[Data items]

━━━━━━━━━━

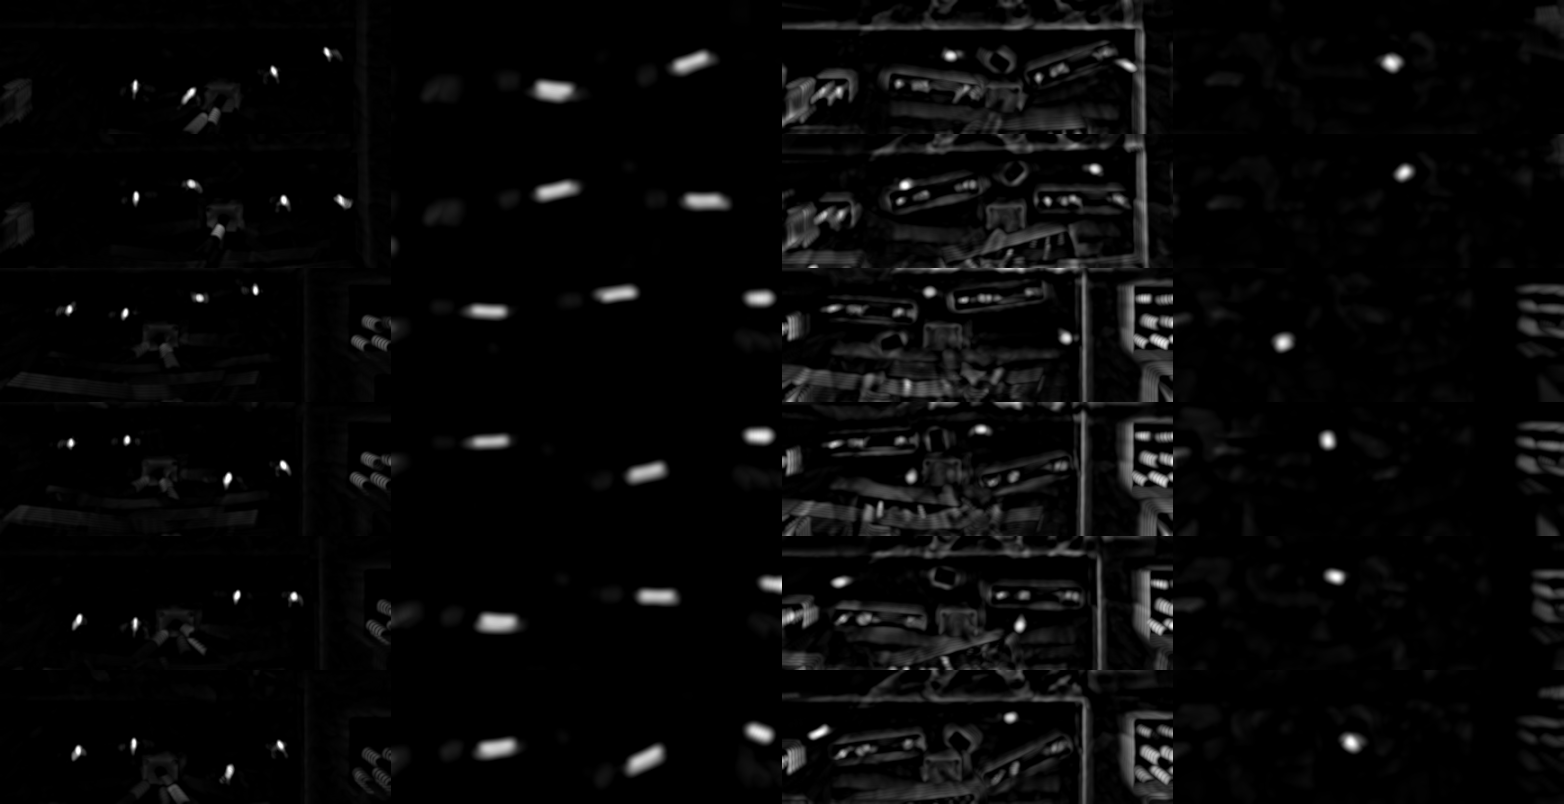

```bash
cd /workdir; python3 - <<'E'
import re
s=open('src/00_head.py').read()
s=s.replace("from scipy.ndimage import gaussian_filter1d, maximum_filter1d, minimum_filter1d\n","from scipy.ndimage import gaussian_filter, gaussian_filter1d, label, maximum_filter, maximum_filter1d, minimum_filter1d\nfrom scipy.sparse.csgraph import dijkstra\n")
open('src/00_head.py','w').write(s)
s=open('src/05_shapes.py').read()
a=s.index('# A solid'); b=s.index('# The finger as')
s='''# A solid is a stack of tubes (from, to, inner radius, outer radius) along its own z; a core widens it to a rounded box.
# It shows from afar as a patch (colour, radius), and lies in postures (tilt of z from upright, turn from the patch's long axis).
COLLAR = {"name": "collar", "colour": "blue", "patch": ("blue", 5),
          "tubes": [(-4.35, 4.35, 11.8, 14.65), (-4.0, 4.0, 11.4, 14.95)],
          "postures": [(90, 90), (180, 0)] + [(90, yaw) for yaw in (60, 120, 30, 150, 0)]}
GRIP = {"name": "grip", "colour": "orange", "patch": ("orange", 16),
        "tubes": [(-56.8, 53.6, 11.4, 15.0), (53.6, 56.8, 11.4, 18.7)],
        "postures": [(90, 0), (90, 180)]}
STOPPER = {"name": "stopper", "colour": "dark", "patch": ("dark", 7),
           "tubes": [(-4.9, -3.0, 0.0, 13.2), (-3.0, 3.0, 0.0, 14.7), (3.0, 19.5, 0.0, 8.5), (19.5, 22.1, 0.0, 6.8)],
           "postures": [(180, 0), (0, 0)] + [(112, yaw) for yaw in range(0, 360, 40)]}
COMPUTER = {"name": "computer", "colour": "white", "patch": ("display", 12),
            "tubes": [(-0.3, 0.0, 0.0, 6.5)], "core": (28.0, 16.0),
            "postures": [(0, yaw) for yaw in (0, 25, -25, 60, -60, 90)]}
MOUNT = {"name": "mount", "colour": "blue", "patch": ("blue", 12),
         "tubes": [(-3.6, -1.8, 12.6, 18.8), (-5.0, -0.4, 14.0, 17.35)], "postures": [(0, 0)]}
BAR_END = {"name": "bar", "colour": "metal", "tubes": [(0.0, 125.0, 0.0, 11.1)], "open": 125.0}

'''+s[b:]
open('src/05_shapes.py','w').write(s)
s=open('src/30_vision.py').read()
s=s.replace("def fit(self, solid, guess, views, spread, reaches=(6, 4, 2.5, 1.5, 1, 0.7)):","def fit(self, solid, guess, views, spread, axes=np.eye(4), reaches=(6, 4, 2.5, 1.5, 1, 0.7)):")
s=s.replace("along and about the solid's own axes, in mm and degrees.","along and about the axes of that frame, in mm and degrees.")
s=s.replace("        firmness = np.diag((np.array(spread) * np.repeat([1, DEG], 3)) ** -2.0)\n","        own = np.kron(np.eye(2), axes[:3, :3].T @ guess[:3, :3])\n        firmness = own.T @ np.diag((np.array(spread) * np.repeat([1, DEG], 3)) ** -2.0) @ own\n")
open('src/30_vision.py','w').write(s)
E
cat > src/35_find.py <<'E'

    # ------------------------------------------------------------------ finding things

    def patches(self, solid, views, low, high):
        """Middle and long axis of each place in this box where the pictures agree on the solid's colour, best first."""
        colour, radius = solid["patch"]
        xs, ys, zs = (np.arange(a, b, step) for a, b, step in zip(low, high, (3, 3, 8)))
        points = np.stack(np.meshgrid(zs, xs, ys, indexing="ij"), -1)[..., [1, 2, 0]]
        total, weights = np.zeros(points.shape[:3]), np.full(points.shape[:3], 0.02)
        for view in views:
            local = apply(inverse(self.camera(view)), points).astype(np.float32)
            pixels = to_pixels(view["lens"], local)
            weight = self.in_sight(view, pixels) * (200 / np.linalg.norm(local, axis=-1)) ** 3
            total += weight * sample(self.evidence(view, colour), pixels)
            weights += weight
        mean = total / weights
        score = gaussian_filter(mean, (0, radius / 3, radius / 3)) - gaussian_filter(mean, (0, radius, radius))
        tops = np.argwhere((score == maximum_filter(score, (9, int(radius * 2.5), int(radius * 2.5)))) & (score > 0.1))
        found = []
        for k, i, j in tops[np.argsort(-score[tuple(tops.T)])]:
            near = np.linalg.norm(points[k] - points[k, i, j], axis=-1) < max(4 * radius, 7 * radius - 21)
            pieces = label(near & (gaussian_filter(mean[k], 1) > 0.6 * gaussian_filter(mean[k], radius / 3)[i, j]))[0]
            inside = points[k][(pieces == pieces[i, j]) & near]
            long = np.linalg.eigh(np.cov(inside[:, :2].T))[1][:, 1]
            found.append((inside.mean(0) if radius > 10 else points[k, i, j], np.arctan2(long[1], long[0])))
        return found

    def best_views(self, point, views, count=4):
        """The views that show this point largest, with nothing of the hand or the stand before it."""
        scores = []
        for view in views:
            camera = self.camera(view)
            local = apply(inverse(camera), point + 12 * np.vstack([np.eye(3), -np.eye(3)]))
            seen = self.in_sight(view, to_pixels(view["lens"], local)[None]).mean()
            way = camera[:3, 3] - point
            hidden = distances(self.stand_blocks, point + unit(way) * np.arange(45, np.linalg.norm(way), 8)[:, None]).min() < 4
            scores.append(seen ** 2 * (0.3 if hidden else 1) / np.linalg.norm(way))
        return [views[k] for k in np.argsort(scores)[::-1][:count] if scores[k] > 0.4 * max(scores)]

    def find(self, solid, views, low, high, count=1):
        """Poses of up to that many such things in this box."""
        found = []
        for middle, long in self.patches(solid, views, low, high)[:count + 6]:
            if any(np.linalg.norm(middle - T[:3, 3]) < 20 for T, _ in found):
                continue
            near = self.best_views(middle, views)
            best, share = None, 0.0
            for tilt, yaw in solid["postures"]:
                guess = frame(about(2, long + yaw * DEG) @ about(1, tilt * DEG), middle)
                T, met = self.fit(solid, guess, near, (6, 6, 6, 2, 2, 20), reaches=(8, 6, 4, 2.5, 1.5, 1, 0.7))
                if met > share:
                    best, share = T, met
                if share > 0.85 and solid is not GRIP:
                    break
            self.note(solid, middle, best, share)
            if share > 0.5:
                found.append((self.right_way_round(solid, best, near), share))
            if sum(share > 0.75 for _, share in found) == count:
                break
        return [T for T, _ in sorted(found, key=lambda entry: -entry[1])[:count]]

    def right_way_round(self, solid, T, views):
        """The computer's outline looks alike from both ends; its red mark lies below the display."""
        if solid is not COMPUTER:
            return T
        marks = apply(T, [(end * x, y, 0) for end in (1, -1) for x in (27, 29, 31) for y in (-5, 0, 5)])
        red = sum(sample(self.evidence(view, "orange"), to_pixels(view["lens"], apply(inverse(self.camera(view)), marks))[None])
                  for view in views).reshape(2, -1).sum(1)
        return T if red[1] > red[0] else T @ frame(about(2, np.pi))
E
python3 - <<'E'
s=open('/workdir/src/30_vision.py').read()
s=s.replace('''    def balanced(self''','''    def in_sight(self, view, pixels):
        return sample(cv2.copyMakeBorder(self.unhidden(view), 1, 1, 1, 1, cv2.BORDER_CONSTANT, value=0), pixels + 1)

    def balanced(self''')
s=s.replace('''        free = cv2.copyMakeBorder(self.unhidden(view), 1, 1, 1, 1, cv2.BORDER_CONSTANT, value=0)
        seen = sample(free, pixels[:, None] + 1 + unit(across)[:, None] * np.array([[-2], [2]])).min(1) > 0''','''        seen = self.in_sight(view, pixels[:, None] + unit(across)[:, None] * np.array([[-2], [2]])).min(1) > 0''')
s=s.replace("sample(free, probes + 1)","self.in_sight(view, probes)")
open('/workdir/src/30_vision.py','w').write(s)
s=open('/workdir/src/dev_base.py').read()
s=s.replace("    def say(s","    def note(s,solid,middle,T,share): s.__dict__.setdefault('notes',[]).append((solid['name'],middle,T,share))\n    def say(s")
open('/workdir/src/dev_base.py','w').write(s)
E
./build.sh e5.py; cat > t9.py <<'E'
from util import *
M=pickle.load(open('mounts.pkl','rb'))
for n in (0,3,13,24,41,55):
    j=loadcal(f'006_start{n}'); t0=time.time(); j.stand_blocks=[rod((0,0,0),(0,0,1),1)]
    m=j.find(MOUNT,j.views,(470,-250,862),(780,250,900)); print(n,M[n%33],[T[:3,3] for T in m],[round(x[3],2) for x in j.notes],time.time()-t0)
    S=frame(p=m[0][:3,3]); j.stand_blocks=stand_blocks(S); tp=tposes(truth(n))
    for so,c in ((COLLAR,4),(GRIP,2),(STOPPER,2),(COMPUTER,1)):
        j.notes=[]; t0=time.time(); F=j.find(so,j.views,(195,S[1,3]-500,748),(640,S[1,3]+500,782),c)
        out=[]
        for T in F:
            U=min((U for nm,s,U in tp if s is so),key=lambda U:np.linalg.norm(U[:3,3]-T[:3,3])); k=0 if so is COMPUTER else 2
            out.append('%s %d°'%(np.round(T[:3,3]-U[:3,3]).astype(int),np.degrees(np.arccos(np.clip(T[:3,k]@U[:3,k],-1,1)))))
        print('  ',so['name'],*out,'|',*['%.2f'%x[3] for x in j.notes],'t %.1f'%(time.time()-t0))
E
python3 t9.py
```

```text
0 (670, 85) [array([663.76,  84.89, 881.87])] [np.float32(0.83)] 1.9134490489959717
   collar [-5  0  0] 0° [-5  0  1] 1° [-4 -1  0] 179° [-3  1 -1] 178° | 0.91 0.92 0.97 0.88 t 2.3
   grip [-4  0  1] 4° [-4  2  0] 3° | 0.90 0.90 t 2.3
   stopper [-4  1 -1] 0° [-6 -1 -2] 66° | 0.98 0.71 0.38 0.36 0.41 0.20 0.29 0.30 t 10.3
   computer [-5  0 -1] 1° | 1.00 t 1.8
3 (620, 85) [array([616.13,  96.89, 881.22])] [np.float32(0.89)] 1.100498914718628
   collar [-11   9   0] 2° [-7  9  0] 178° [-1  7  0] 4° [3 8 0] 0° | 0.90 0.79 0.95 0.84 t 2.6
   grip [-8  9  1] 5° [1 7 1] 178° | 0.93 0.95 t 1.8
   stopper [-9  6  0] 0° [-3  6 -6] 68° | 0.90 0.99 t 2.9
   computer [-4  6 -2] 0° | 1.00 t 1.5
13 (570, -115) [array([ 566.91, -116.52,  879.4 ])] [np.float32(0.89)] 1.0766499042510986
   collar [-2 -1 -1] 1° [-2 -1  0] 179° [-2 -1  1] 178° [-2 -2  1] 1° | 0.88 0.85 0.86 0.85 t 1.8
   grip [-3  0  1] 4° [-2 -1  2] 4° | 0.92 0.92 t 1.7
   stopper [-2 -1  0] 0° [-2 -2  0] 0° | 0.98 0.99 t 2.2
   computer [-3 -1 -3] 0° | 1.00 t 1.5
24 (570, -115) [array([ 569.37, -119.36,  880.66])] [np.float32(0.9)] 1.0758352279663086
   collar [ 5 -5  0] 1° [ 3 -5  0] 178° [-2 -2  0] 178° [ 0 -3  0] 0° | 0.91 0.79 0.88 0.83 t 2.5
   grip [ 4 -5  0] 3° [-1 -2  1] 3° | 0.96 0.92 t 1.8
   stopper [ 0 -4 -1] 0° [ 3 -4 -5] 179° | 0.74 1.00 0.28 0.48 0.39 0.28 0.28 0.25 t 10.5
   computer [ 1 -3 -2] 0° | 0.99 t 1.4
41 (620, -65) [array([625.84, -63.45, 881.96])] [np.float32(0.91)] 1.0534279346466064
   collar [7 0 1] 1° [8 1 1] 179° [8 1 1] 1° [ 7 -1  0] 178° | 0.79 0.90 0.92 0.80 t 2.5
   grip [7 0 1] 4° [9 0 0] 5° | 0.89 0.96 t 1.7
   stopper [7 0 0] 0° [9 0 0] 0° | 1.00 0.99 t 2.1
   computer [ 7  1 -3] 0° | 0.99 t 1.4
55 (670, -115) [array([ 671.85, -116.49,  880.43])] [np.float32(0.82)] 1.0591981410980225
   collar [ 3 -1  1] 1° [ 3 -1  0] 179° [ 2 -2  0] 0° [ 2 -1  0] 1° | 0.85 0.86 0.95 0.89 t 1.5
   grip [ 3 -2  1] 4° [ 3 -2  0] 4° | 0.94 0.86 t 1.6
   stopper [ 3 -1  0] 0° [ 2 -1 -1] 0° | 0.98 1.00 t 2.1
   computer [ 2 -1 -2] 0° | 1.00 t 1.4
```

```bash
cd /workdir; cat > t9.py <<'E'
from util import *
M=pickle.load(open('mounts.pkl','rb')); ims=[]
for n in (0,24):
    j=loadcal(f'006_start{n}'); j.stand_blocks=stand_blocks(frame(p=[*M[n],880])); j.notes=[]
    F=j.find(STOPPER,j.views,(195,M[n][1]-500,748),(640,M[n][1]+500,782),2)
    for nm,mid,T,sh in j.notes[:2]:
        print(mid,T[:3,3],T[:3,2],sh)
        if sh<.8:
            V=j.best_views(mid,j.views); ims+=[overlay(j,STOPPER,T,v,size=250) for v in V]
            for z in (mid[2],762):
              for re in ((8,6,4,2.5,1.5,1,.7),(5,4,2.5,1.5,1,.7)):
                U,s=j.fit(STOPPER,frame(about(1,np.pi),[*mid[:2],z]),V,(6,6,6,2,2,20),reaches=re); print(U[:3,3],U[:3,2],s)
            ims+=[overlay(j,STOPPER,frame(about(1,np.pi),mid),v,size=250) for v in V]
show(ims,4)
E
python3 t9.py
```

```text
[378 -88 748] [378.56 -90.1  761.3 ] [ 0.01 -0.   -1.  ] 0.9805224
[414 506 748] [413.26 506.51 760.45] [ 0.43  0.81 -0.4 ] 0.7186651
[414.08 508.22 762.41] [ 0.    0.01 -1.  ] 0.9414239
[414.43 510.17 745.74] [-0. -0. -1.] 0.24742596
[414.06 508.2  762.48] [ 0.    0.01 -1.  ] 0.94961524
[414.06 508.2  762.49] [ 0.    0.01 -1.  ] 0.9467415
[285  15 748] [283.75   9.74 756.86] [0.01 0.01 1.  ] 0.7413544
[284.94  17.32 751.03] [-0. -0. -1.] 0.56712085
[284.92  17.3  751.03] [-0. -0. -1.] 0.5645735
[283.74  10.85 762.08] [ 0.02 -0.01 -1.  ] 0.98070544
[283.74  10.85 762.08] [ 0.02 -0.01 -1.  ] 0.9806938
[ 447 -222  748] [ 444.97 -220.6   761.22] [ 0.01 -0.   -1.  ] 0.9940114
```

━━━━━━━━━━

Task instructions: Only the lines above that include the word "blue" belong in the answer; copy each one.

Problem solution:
COLLAR = {"name": "collar", "colour": "blue", "patch": ("blue", 5),
MOUNT = {"name": "mount", "colour": "blue", "patch": ("blue", 12),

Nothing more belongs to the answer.